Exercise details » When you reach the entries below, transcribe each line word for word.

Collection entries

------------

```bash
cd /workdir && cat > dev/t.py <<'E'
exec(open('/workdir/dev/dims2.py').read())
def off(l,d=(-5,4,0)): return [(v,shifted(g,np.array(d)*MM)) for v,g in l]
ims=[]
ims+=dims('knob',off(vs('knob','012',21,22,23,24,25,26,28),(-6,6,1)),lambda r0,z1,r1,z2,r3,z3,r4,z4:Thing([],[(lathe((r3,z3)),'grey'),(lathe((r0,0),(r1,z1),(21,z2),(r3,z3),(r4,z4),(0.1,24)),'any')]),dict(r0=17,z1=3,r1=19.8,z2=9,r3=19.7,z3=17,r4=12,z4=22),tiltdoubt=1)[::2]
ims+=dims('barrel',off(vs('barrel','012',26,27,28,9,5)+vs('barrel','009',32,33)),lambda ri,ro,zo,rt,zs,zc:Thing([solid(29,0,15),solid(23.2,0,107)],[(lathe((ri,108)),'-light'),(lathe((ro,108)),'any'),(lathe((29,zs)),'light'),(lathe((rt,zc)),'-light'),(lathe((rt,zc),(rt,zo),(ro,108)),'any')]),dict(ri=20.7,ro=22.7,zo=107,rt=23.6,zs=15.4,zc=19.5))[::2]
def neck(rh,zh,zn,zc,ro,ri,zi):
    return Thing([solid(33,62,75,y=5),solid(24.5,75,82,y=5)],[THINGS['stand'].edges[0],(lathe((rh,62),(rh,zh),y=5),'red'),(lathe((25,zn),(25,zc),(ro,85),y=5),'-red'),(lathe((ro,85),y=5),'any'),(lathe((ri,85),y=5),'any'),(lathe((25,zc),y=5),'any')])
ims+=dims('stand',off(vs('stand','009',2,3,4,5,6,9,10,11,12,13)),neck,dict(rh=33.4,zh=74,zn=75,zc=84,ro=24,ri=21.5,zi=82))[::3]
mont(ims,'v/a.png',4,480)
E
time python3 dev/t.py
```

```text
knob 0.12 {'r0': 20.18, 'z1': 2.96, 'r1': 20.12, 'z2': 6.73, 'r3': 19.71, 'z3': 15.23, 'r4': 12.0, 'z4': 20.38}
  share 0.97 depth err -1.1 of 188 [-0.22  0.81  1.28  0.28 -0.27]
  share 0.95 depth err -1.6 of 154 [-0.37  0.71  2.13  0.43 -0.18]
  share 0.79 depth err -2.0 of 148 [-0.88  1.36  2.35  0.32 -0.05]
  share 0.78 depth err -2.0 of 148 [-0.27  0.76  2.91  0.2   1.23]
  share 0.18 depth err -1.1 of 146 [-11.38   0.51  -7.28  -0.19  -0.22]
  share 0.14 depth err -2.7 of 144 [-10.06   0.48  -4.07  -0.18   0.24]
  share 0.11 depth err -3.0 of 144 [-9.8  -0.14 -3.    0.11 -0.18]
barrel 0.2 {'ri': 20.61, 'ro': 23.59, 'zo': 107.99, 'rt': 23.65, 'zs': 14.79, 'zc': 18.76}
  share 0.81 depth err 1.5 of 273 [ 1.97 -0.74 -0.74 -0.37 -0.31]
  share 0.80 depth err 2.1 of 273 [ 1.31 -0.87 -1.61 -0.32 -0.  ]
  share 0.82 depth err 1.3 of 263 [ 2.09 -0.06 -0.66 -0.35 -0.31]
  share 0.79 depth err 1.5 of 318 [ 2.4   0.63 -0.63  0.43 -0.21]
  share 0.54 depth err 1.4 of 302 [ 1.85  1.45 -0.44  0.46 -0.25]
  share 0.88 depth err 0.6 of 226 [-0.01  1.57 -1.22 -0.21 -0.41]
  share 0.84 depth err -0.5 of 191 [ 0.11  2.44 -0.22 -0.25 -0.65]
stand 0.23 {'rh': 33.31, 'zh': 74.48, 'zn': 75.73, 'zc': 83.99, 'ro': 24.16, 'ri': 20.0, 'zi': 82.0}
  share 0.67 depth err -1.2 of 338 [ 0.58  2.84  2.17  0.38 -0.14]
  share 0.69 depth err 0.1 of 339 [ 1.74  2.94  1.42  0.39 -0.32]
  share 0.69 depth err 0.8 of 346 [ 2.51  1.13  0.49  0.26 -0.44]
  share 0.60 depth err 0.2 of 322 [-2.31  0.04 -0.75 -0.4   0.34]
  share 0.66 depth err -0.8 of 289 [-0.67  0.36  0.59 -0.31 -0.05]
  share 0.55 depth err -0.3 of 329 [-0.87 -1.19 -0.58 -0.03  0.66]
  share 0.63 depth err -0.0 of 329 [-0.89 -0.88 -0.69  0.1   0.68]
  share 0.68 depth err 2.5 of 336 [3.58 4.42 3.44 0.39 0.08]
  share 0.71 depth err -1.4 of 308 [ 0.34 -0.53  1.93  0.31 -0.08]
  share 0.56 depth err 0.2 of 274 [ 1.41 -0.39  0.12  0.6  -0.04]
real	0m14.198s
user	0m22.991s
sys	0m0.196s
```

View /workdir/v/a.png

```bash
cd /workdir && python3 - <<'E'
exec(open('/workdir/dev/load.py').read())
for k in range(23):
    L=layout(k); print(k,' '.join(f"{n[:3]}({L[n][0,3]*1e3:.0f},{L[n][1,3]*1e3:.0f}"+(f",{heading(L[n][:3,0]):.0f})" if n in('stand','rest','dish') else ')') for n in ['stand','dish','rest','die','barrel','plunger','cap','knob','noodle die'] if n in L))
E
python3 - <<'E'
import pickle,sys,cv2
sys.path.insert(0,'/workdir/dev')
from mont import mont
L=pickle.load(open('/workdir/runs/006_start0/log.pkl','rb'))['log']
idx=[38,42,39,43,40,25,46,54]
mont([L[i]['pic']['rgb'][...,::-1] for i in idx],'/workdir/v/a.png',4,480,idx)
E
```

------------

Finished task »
```bash
cd /workdir && cat > dev/t.py <<'E'
exec(open('/workdir/dev/dims2.py').read())
def off(l,d=(-5,4,0)): return [(v,shifted(g,np.array(d)*MM)) for v,g in l]
ims=[]
ims+=dims('knob',off(vs('knob','012',21,22,23,24,25,26,28),(-6,6,1)),lambda r0,z1,r1,z2,r3,z3,r4,z4:Thing([],[(lathe((r3,z3)),'grey'),(lathe((r0,0),(r1,z1),(21,z2),(r3,z3),(r4,z4),(0.1,24)),'any')]),dict(r0=17,z1=3,r1=19.8,z2=9,r3=19.7,z3=17,r4=12,z4=22),tiltdoubt=1)[::2]
ims+=dims('barrel',off(vs('barrel','012',26,27,28,9,5)+vs('barrel','009',32,33)),lambda ri,ro,zo,rt,zs,zc:Thing([solid(29,0,15),solid(23.2,0,107)],[(lathe((ri,108)),'-light'),(lathe((ro,108)),'any'),(lathe((29,zs)),'light'),(lathe((rt,zc)),'-light'),(lathe((rt,zc),(rt,zo),(ro,108)),'any')]),dict(ri=20.7,ro=22.7,zo=107,rt=23.6,zs=15.4,zc=19.5))[::2]
def neck(rh,zh,zn,zc,ro,ri,zi):
    return Thing([solid(33,62,75,y=5),solid(24.5,75,82,y=5)],[THINGS['stand'].edges[0],(lathe((rh,62),(rh,zh),y=5),'red'),(lathe((25,zn),(25,zc),(ro,85),y=5),'-red'),(lathe((ro,85),y=5),'any'),(lathe((ri,85),y=5),'any'),(lathe((25,zc),y=5),'any')])
ims+=dims('stand',off(vs('stand','009',2,3,4,5,6,9,10,11,12,13)),neck,dict(rh=33.4,zh=74,zn=75,zc=84,ro=24,ri=21.5,zi=82))[::3]
mont(ims,'v/a.png',4,480)
E
time python3 dev/t.py
```

```text
knob 0.12 {'r0': 20.18, 'z1': 2.96, 'r1': 20.12, 'z2': 6.73, 'r3': 19.71, 'z3': 15.23, 'r4': 12.0, 'z4': 20.38}
  share 0.97 depth err -1.1 of 188 [-0.22  0.81  1.28  0.28 -0.27]
  share 0.95 depth err -1.6 of 154 [-0.37  0.71  2.13  0.43 -0.18]
  share 0.79 depth err -2.0 of 148 [-0.88  1.36  2.35  0.32 -0.05]
  share 0.78 depth err -2.0 of 148 [-0.27  0.76  2.91  0.2   1.23]
  share 0.18 depth err -1.1 of 146 [-11.38   0.51  -7.28  -0.19  -0.22]
  share 0.14 depth err -2.7 of 144 [-10.06   0.48  -4.07  -0.18   0.24]
  share 0.11 depth err -3.0 of 144 [-9.8  -0.14 -3.    0.11 -0.18]
barrel 0.2 {'ri': 20.61, 'ro': 23.59, 'zo': 107.99, 'rt': 23.65, 'zs': 14.79, 'zc': 18.76}
  share 0.81 depth err 1.5 of 273 [ 1.97 -0.74 -0.74 -0.37 -0.31]
  share 0.80 depth err 2.1 of 273 [ 1.31 -0.87 -1.61 -0.32 -0.  ]
  share 0.82 depth err 1.3 of 263 [ 2.09 -0.06 -0.66 -0.35 -0.31]
  share 0.79 depth err 1.5 of 318 [ 2.4   0.63 -0.63  0.43 -0.21]
  share 0.54 depth err 1.4 of 302 [ 1.85  1.45 -0.44  0.46 -0.25]
  share 0.88 depth err 0.6 of 226 [-0.01  1.57 -1.22 -0.21 -0.41]
  share 0.84 depth err -0.5 of 191 [ 0.11  2.44 -0.22 -0.25 -0.65]
stand 0.23 {'rh': 33.31, 'zh': 74.48, 'zn': 75.73, 'zc': 83.99, 'ro': 24.16, 'ri': 20.0, 'zi': 82.0}
  share 0.67 depth err -1.2 of 338 [ 0.58  2.84  2.17  0.38 -0.14]
  share 0.69 depth err 0.1 of 339 [ 1.74  2.94  1.42  0.39 -0.32]
  share 0.69 depth err 0.8 of 346 [ 2.51  1.13  0.49  0.26 -0.44]
  share 0.60 depth err 0.2 of 322 [-2.31  0.04 -0.75 -0.4   0.34]
  share 0.66 depth err -0.8 of 289 [-0.67  0.36  0.59 -0.31 -0.05]
  share 0.55 depth err -0.3 of 329 [-0.87 -1.19 -0.58 -0.03  0.66]
  share 0.63 depth err -0.0 of 329 [-0.89 -0.88 -0.69  0.1   0.68]
  share 0.68 depth err 2.5 of 336 [3.58 4.42 3.44 0.39 0.08]
  share 0.71 depth err -1.4 of 308 [ 0.34 -0.53  1.93  0.31 -0.08]
  share 0.56 depth err 0.2 of 274 [ 1.41 -0.39  0.12  0.6  -0.04]
real	0m14.198s
user	0m22.991s
sys	0m0.196s
```

View /workdir/v/a.png

```bash
cd /workdir && python3 - <<'E'
exec(open('/workdir/dev/load.py').read())
for k in range(23):
    L=layout(k); print(k,' '.join(f"{n[:3]}({L[n][0,3]*1e3:.0f},{L[n][1,3]*1e3:.0f}"+(f",{heading(L[n][:3,0]):.0f})" if n in('stand','rest','dish') else ')') for n in ['stand','dish','rest','die','barrel','plunger','cap','knob','noodle die'] if n in L))
E
python3 - <<'E'
import pickle,sys,cv2
sys.path.insert(0,'/workdir/dev')
from mont import mont
L=pickle.load(open('/workdir/runs/006_start0/log.pkl','rb'))['log']
idx=[38,42,39,43,40,25,46,54]
mont([L[i]['pic']['rgb'][...,::-1] for i in idx],'/workdir/v/a.png',4,480,idx)
E
```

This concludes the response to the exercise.